Zaobserwowano stopniowy spadek zarówno mRNA, jak i poziomów białka HIF-1α w limfocytach B wraz ze zwiększającym się stężeniem leczenia inozyną. Dodatkowo, inozyna również zmniejszyła ekspresję HIF-1α w ludzkich limfocytach B. Ponadto, inhibitor HIF-1α, LW6, znacząco zmniejszył odsetek ASC w mysich limfocytach B i ludzkich limfocytach B z krwi obwodowej, podczas gdy hamowanie HIF-1α w dużej mierze zniosło funkcję inozyny na limfocytach B. Dane te ujawniły, że efekty inozyny na limfocyty B były związane z modulowaniem HIF-1α. Leczenie inhibitorem ERK1/2 PD98059 spowodowało redukcję ekspresji HIF-1α w limfocytach B. Wyniki te sugerują, że selektywne hamowanie szlaków ERK-HIF-1α jest zaangażowane w supresję odporności limfocytów B mediowaną przez inozynę.

W tym badaniu wykazano, że FMT wywarło korzystny wpływ na autoimmunizację poprzez zmniejszenie CSR i podniesienie naiwnych izotypów IGH poprzez sekwencjonowanie BCR. Infiltracja limfocytów B w nerkach myszy została wyraźnie zmniejszona po odwróceniu dysbiozy mikrobialnej jelit, co przyczyniło się do złagodzenia LN. Sekwencjonowanie rDNA o wysokiej przepustowości ujawniło znaczące zmiany w strukturach mikrobiomu po FMT, charakteryzujące się wzrostem taksonów Lactobacillus, z L. johnsonii jako dominującym gatunkiem. Co ważne, L. johnsonii wykazał silną korelację z metabolitami purynowymi, szczególnie inozyną, jako najbardziej wyraźny wzrost po FMT. Podawanie inozyny skutecznie łagodziło objawy podobne do tocznia w modelach mysich poprzez hamowanie różnicowania limfocytów B, zmniejszenie wydzielania autoprzeciwciał i zmniejszenie infiltracji limfocytów B w nerkach. Mechanicznie, inozyna prawdopodobnie hamowała różnicowanie limfocytów B poprzez szlaki sygnalizacyjne ERK-HIF-1α.
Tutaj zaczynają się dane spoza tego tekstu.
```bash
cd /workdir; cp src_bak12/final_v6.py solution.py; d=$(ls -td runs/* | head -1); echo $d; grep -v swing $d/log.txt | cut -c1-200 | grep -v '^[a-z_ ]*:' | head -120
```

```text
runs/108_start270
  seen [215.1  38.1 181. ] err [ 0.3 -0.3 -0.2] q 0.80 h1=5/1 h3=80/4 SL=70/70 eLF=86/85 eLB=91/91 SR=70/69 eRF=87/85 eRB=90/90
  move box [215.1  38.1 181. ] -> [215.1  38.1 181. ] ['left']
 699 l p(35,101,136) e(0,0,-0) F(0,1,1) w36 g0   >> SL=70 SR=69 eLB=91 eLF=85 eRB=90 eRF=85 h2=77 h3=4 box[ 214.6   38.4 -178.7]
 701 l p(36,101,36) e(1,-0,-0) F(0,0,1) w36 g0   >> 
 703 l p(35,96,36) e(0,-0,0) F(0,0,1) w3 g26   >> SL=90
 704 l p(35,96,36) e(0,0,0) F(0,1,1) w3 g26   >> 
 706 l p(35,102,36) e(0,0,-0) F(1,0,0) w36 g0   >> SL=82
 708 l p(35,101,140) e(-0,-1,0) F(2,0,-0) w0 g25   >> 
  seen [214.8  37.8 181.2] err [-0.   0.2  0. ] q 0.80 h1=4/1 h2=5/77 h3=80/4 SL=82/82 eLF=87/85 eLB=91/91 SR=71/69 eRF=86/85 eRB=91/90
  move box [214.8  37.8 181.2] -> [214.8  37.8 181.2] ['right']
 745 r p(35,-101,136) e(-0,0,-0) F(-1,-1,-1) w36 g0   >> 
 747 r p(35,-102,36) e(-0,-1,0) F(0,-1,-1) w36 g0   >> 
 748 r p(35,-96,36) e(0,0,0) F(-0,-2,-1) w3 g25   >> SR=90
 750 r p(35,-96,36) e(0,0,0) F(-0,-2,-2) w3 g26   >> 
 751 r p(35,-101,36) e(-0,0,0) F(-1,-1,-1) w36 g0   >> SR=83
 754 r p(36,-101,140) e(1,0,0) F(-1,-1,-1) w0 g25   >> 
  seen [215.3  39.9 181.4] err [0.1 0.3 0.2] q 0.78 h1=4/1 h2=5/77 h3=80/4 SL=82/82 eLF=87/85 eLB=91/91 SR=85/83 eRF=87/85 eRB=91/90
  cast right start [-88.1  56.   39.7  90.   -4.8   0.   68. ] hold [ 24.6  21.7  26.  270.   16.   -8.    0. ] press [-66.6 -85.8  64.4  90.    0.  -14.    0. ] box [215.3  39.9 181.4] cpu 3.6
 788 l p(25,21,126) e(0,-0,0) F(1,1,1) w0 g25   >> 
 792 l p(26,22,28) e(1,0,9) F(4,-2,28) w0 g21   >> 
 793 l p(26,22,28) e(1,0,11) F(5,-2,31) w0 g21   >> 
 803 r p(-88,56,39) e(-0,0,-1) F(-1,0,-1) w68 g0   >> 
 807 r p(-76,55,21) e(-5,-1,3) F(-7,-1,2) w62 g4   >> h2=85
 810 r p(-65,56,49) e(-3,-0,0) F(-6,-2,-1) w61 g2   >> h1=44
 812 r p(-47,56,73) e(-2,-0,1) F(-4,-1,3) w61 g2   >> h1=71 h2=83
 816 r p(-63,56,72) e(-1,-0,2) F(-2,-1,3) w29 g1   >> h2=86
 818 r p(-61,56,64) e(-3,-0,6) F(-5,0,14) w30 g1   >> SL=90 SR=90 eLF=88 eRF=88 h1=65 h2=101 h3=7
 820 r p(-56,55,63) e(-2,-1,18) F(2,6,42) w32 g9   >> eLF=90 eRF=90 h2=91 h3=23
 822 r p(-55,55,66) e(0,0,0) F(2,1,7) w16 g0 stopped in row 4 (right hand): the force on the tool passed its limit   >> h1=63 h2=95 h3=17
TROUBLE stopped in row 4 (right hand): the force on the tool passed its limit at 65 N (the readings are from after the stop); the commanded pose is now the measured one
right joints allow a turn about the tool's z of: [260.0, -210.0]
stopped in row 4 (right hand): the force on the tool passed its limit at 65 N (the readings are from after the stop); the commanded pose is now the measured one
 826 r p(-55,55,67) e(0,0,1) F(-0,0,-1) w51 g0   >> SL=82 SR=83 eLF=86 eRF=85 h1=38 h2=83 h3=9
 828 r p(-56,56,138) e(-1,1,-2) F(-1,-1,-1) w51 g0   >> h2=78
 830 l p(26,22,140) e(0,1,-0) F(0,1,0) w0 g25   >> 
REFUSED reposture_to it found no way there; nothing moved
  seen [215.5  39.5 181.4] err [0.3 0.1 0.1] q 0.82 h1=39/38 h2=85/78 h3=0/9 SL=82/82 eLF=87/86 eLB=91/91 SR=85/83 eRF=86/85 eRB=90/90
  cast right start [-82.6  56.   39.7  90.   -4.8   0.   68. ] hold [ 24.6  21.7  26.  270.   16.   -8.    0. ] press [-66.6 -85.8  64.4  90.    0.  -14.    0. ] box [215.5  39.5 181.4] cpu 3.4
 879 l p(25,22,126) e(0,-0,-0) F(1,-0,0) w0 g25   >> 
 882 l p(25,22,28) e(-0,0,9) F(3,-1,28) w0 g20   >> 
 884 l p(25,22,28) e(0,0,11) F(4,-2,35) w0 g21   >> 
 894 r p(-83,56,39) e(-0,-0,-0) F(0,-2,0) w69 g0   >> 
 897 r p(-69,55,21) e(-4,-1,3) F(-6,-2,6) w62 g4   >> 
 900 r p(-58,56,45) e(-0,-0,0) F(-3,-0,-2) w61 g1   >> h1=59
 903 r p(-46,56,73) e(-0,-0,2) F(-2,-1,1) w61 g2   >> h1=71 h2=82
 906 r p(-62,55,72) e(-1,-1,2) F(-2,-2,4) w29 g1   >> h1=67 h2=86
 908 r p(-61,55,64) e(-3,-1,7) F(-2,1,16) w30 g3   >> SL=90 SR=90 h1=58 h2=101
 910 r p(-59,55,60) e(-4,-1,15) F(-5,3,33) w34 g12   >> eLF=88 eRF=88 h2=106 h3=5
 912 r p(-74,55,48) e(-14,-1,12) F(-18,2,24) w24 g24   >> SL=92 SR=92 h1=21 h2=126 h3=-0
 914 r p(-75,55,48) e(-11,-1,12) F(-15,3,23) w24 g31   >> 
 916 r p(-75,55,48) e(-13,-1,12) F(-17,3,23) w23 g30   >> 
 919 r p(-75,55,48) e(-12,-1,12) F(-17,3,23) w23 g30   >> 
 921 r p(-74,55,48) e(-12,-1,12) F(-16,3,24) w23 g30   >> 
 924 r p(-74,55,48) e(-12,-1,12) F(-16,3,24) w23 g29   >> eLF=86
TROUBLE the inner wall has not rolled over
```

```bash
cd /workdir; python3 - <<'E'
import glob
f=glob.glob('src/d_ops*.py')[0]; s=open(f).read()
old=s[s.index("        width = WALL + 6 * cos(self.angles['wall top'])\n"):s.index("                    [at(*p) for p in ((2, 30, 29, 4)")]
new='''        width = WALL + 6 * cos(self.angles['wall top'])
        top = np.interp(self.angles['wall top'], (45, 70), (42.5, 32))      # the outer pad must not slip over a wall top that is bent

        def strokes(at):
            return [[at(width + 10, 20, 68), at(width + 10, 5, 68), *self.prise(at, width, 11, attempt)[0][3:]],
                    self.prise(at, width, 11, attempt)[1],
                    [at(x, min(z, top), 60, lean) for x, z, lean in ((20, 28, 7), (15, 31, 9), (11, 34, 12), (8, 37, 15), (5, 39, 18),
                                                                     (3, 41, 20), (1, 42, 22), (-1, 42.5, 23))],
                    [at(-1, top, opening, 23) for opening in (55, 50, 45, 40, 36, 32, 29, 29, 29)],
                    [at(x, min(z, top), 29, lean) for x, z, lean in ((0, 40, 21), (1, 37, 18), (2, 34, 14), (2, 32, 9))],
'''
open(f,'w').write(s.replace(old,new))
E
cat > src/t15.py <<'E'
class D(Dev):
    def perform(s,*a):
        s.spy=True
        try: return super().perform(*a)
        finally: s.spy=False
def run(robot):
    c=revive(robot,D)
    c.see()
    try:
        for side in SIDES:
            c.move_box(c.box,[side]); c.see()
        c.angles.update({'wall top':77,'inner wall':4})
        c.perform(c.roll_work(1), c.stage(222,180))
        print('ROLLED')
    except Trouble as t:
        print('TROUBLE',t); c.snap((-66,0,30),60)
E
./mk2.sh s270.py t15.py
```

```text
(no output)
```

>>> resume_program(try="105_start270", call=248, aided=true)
Badanie to podkreśla odkrycie nowego metabolitu mikrobialnego, który hamuje autoimmunizację limfocytów B, torując drogę do innowacyjnych podejść terapeutycznych opartych na mikrobiomie. Wyniki te mają istotne implikacje dla lekarzy zajmujących się leczeniem chorób autoimmunologicznych, szczególnie SLE.

Podsumowanie

Naukowcy odkryli, że mikrobiota jelitowa odgrywa kluczową rolę w modulowaniu odpowiedzi autoimmunologicznej w toczniu rumieniowatym układowym (SLE). Badania wykazały, że przeszczep mikrobioty jelitowej (FMT) skutecznie łagodzi objawy choroby poprzez modyfikację składu bakterii jelitowych. Szczególnie istotne okazało się wzbogacenie bakterii Lactobacillus johnsonii, które produkują inozynę – metabolit hamujący nieprawidłową aktywację układu odpornościowego. Inozyna działa poprzez hamowanie różnicowania limfocytów B i zmniejszanie produkcji autoprzeciwciał, co prowadzi do złagodzenia objawów nefropatii toczniowej. Mechanizm działania inozyny opiera się na modulacji szlaków sygnałowych ERK-HIF-1α. Odkrycie to otwiera nowe możliwości terapeutyczne w leczeniu chorób autoimmunologicznych poprzez celowane interwencje w mikrobiom jelitowy oraz potencjalne wykorzystanie probiotyków i metabolitów bakteryjnych jako innowacyjnych leków.